Is this recipe suitable for a special diet?
This recipe is suitable for a variety of special diets, including gluten-free, dairy-free, and low-carb. However, if you have a specific dietary restriction, be sure to check the ingredient labels and adjust the recipe accordingly. You can also substitute ingredients or omit certain ingredients to make the recipe more suitable for your needs.
Can I add other ingredients to the recipe?
Yes! You can add other ingredients to the recipe to suit your tastes. Some ideas include diced onions, minced garlic, chopped fresh herbs, or grated cheese. Just be sure to adjust the cooking time and seasoning accordingly.
baked lemon herb chicken with roasted carrots and parsnips for clean eating
Ingredients
- 2 lbs boneless, skinless chicken breasts, cut into 1-inch pieces
- 1/4 cup freshly squeezed lemon juice
- 2 tbsp olive oil
- 2 cloves garlic, minced
- 1 tsp dried thyme
- 1 tsp dried rosemary
- 1/2 tsp salt
- 1/4 tsp black pepper
- 4-6 carrots, peeled and chopped
- 2-3 parsnips, peeled and chopped
- 1/4 cup chicken broth
- 1 tbsp honey
Instructions
- Preheat the oven. Preheat the oven to 425°F (220°C). Line a baking sheet with parchment paper or aluminum foil.

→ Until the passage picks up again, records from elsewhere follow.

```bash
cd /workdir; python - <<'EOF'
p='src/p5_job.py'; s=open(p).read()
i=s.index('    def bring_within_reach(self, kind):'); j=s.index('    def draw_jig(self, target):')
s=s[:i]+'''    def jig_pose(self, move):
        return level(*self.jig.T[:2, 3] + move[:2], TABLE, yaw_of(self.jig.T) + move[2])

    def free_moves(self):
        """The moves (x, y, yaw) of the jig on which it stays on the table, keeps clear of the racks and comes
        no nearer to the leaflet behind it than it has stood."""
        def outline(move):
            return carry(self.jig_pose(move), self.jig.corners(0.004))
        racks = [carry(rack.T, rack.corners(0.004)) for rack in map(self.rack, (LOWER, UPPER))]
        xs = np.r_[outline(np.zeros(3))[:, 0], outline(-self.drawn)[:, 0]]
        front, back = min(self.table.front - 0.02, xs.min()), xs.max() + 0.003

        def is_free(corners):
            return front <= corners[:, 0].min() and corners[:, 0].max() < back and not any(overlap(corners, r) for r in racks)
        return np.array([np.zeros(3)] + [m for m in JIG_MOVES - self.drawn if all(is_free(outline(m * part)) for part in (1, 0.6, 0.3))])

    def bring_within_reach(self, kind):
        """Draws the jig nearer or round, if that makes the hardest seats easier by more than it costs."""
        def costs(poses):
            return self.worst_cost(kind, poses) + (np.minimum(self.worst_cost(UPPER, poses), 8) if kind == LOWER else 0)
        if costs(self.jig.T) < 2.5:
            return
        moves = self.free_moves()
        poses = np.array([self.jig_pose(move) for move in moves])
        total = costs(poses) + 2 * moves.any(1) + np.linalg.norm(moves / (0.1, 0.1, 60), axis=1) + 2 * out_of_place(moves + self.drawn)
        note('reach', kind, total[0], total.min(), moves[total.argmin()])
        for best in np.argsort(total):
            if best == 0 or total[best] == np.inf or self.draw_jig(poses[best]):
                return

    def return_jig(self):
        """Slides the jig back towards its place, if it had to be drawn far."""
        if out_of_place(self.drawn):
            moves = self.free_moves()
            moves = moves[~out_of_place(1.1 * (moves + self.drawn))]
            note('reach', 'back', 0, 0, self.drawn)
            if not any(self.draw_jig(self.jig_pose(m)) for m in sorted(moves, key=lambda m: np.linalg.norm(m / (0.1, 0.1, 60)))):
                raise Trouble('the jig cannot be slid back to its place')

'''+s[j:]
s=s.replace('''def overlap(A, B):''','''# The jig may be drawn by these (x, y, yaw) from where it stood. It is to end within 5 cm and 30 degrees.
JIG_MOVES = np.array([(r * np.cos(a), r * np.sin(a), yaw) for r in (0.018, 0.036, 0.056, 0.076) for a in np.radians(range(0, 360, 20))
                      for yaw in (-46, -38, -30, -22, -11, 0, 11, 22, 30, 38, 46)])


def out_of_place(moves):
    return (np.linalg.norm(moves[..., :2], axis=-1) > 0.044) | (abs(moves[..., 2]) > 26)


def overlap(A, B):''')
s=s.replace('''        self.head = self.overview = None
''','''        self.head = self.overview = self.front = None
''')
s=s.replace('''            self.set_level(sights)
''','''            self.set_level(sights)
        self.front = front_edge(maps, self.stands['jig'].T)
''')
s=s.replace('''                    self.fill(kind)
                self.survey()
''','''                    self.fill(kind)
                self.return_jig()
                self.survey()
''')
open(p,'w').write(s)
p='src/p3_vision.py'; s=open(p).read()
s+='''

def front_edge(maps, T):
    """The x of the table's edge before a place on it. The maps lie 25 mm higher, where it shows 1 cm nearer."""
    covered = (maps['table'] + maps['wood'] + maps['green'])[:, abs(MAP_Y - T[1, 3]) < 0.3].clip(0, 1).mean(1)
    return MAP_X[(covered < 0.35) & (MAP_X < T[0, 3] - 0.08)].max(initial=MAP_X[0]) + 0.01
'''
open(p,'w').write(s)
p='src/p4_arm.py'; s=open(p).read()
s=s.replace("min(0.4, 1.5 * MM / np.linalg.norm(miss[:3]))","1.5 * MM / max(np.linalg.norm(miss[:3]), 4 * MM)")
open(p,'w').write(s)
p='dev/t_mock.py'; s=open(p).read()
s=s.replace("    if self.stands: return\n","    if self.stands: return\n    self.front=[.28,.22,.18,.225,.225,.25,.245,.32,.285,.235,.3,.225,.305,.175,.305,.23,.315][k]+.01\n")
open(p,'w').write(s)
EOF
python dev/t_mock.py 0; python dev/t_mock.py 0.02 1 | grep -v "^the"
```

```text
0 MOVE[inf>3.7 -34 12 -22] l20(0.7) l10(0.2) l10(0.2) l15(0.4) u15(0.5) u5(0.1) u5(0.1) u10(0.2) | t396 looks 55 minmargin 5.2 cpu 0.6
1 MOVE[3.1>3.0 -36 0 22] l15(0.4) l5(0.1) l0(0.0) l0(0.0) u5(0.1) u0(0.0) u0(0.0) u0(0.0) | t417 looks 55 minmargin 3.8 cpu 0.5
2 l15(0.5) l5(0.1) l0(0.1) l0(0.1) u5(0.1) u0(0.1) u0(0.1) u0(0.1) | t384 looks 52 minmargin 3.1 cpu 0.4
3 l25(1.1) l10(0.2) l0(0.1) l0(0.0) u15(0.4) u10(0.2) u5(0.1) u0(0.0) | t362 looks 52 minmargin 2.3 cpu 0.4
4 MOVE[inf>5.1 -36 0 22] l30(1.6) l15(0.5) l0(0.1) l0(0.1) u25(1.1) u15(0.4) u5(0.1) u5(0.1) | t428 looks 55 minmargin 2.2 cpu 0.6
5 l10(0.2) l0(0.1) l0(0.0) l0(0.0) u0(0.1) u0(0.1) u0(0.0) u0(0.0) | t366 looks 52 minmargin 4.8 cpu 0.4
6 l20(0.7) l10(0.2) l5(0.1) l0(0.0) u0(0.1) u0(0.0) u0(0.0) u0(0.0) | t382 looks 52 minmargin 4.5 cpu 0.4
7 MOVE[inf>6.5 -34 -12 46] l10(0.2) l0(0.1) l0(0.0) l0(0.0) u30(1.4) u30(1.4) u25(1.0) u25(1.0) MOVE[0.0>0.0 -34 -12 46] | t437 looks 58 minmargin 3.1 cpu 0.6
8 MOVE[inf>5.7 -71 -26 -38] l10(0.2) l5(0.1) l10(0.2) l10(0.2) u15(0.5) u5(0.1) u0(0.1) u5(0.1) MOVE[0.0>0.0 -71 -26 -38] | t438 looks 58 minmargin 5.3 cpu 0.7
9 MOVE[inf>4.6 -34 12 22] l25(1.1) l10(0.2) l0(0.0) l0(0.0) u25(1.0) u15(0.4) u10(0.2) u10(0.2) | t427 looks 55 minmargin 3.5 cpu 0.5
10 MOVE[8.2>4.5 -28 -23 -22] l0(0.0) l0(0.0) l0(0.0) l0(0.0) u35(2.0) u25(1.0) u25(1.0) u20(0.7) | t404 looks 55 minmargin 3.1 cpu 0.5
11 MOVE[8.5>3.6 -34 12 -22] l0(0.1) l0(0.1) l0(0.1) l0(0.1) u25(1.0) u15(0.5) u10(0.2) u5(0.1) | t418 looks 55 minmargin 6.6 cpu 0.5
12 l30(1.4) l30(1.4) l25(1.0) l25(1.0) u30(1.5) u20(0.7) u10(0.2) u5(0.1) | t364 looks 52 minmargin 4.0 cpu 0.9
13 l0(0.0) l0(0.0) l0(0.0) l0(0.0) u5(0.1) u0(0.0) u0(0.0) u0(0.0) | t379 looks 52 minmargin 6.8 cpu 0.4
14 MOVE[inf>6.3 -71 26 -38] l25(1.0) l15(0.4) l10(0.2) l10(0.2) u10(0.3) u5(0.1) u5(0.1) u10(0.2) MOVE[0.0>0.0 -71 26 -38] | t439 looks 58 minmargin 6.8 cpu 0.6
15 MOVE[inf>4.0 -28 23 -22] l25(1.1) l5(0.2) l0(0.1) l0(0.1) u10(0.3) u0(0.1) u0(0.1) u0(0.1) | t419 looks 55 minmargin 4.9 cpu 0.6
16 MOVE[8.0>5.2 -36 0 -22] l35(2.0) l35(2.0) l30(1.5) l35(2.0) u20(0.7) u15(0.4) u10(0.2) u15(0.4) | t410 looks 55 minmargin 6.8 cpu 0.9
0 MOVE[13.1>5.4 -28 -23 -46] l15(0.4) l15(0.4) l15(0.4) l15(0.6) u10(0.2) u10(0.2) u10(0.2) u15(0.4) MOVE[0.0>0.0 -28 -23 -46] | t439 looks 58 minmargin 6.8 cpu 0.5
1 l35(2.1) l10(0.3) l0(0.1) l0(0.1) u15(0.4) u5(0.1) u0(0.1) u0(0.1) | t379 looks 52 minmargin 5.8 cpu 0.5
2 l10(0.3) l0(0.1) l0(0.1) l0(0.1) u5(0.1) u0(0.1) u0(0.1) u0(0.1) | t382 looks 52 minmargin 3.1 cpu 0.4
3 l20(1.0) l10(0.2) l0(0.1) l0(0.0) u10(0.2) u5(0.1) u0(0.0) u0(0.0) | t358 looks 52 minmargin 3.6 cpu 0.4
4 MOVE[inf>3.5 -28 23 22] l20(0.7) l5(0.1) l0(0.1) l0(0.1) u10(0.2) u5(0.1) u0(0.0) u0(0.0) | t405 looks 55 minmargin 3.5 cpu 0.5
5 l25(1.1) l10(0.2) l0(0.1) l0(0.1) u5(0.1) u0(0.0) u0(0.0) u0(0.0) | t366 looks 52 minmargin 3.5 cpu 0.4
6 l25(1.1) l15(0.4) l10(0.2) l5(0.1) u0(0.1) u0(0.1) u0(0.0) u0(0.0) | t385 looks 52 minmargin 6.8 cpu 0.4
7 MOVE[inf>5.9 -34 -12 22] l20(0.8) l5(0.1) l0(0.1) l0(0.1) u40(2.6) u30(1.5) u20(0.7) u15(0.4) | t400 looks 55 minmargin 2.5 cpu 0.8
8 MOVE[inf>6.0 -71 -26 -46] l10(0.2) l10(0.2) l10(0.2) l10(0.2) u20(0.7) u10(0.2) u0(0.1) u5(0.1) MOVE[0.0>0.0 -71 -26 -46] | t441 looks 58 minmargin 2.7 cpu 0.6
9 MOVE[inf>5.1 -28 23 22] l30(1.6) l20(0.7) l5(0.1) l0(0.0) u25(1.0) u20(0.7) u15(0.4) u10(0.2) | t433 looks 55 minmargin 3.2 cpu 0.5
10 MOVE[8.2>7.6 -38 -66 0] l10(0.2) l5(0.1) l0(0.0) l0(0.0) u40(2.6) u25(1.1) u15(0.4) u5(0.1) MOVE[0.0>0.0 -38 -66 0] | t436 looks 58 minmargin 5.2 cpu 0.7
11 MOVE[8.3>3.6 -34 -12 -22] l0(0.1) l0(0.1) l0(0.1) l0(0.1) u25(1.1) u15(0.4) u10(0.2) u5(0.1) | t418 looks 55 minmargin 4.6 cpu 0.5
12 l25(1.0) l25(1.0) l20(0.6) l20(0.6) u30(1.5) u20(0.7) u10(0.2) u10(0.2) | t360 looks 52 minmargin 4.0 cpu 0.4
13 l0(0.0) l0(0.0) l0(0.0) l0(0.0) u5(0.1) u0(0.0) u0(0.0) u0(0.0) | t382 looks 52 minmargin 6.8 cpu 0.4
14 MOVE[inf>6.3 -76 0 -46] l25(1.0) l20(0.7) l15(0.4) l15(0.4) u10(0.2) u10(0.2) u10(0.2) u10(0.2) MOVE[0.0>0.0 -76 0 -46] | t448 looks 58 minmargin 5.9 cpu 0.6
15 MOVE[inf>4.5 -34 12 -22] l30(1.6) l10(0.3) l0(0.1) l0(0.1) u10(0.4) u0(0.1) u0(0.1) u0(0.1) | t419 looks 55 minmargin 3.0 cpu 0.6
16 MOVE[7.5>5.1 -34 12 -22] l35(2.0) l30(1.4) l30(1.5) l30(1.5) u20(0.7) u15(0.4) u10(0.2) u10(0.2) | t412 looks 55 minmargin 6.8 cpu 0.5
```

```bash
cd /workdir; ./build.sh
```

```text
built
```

- Prepare the chicken. In a large bowl, whisk together lemon juice, olive oil, garlic, thyme, rosemary, salt, and pepper. Add the chicken and toss to coat. Let it marinate for at least 10-15 minutes.
- Prepare the carrots and parsnips. Peel and chop the carrots and parsnips into 1-inch pieces. Place them on the prepared baking sheet in a single layer.
- Roast the carrots and parsnips. Drizzle the carrots and parsnips with chicken broth and honey. Toss to coat. Roast in the preheated oven for 20-25 minutes or until tender and lightly browned.
- Bake the chicken. Remove the chicken from the marinade, letting any excess liquid drip off. Place the chicken on the baking sheet with the carrots and parsnips. Bake for 20-25 minutes or until the chicken is cooked through and the internal temperature reaches 165°F (74°C).
- Let it rest. Remove the baking sheet from the oven and let the chicken rest for 5-10 minutes before slicing and serving.
- Serve and enjoy. Slice the chicken and serve with the roasted carrots and parsnips. Garnish with fresh herbs, if desired.
Recipe Notes
- Storage tip: Store leftovers in an airtight container in the refrigerator for up to 3-4 days.
- Make ahead: Prepare the chicken marinade and the carrots and parsnips up to a day in advance.
- Substitution: Swap chicken breasts with chicken thighs or chicken tenders, if desired.
- Pro tip: Use fresh herbs for the best flavor. If using dried herbs, reduce the amount to 1/3 of the recommended amount.
- Variation: Add some diced onions or bell peppers to the baking sheet with the carrots and parsnips for added flavor and nutrients.
- Nutrition tip: This recipe is low in calories and rich in protein, making it a great option for a healthy meal.